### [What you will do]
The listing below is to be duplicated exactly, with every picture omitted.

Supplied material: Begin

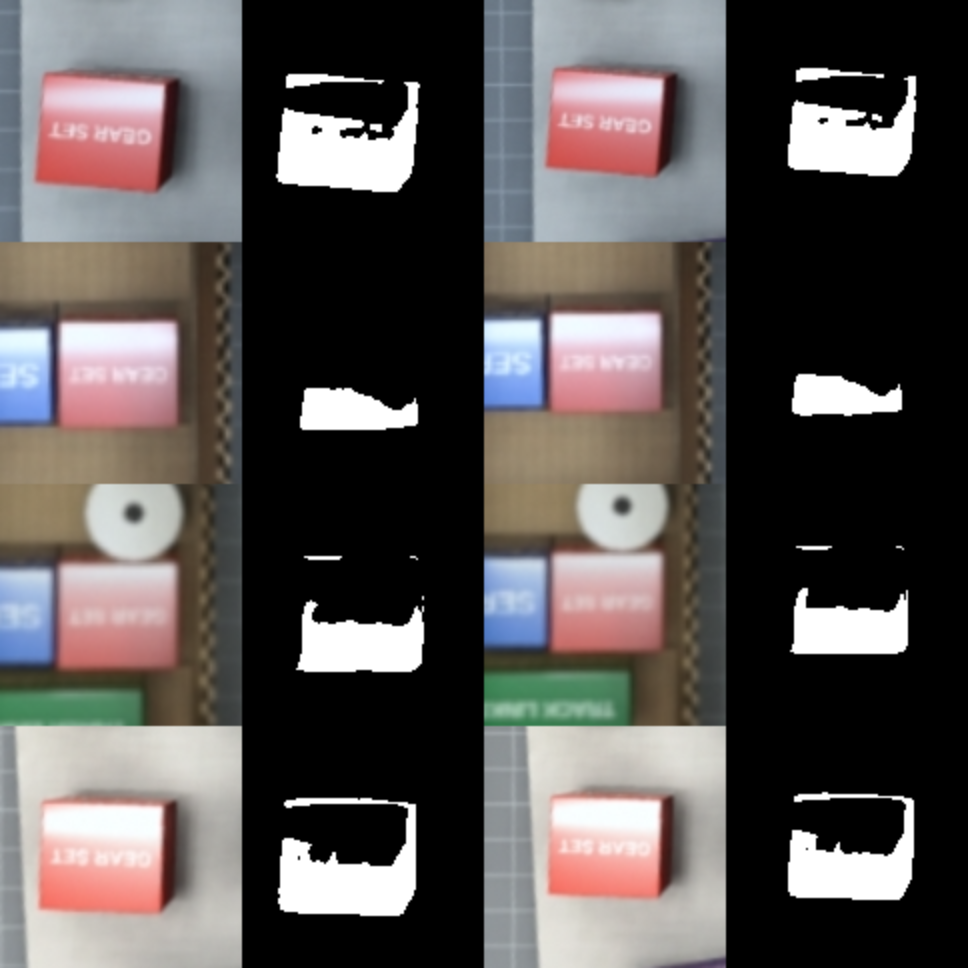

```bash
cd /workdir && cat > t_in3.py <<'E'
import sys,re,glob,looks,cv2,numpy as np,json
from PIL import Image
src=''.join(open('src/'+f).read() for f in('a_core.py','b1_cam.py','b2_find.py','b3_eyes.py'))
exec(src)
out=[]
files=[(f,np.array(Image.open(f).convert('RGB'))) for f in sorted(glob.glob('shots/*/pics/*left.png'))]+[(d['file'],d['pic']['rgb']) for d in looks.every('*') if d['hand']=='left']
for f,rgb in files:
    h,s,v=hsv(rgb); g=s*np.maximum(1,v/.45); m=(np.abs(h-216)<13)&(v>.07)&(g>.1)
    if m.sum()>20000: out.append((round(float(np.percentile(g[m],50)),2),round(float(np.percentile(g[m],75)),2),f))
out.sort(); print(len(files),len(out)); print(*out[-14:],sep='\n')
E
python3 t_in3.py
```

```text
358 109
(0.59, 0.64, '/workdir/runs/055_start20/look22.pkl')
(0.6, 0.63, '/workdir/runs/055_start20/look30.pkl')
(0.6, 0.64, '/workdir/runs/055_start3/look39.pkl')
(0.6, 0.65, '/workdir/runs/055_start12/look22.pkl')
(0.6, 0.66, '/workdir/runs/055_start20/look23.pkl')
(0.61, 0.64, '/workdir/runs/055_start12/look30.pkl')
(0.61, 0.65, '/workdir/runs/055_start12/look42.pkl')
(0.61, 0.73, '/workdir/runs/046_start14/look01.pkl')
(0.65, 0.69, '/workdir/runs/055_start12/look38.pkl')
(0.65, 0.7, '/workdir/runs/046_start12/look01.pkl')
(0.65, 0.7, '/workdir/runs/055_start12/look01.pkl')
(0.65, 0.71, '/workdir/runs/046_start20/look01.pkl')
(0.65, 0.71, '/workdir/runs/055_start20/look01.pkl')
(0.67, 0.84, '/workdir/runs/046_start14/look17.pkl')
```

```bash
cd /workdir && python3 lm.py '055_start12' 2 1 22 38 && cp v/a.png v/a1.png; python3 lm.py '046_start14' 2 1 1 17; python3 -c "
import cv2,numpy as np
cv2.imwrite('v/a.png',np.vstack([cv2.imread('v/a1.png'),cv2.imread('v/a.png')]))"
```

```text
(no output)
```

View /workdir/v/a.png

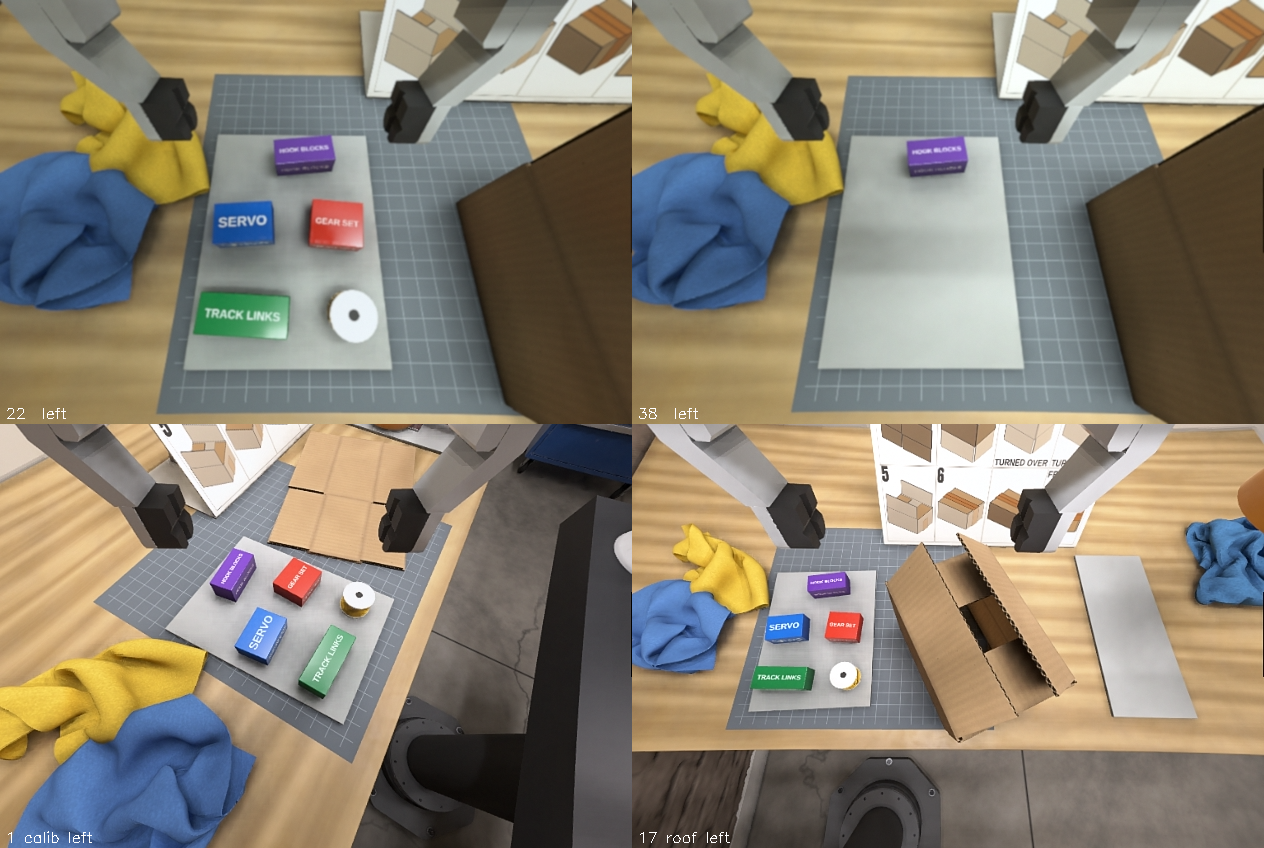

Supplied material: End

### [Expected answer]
```bash
cd /workdir && cat > t_in3.py <<'E'
import sys,re,glob,looks,cv2,numpy as np,json
from PIL import Image
src=''.join(open('src/'+f).read() for f in('a_core.py','b1_cam.py','b2_find.py','b3_eyes.py'))
exec(src)
out=[]
files=[(f,np.array(Image.open(f).convert('RGB'))) for f in sorted(glob.glob('shots/*/pics/*left.png'))]+[(d['file'],d['pic']['rgb']) for d in looks.every('*') if d['hand']=='left']
for f,rgb in files:
    h,s,v=hsv(rgb); g=s*np.maximum(1,v/.45); m=(np.abs(h-216)<13)&(v>.07)&(g>.1)
    if m.sum()>20000: out.append((round(float(np.percentile(g[m],50)),2),round(float(np.percentile(g[m],75)),2),f))
out.sort(); print(len(files),len(out)); print(*out[-14:],sep='\n')
E
python3 t_in3.py
```

```text
358 109
(0.59, 0.64, '/workdir/runs/055_start20/look22.pkl')
(0.6, 0.63, '/workdir/runs/055_start20/look30.pkl')
(0.6, 0.64, '/workdir/runs/055_start3/look39.pkl')
(0.6, 0.65, '/workdir/runs/055_start12/look22.pkl')
(0.6, 0.66, '/workdir/runs/055_start20/look23.pkl')
(0.61, 0.64, '/workdir/runs/055_start12/look30.pkl')
(0.61, 0.65, '/workdir/runs/055_start12/look42.pkl')
(0.61, 0.73, '/workdir/runs/046_start14/look01.pkl')
(0.65, 0.69, '/workdir/runs/055_start12/look38.pkl')
(0.65, 0.7, '/workdir/runs/046_start12/look01.pkl')
(0.65, 0.7, '/workdir/runs/055_start12/look01.pkl')
(0.65, 0.71, '/workdir/runs/046_start20/look01.pkl')
(0.65, 0.71, '/workdir/runs/055_start20/look01.pkl')
(0.67, 0.84, '/workdir/runs/046_start14/look17.pkl')
```

```bash
cd /workdir && python3 lm.py '055_start12' 2 1 22 38 && cp v/a.png v/a1.png; python3 lm.py '046_start14' 2 1 1 17; python3 -c "
import cv2,numpy as np
cv2.imwrite('v/a.png',np.vstack([cv2.imread('v/a1.png'),cv2.imread('v/a.png')]))"
```

```text
(no output)
```

View /workdir/v/a.png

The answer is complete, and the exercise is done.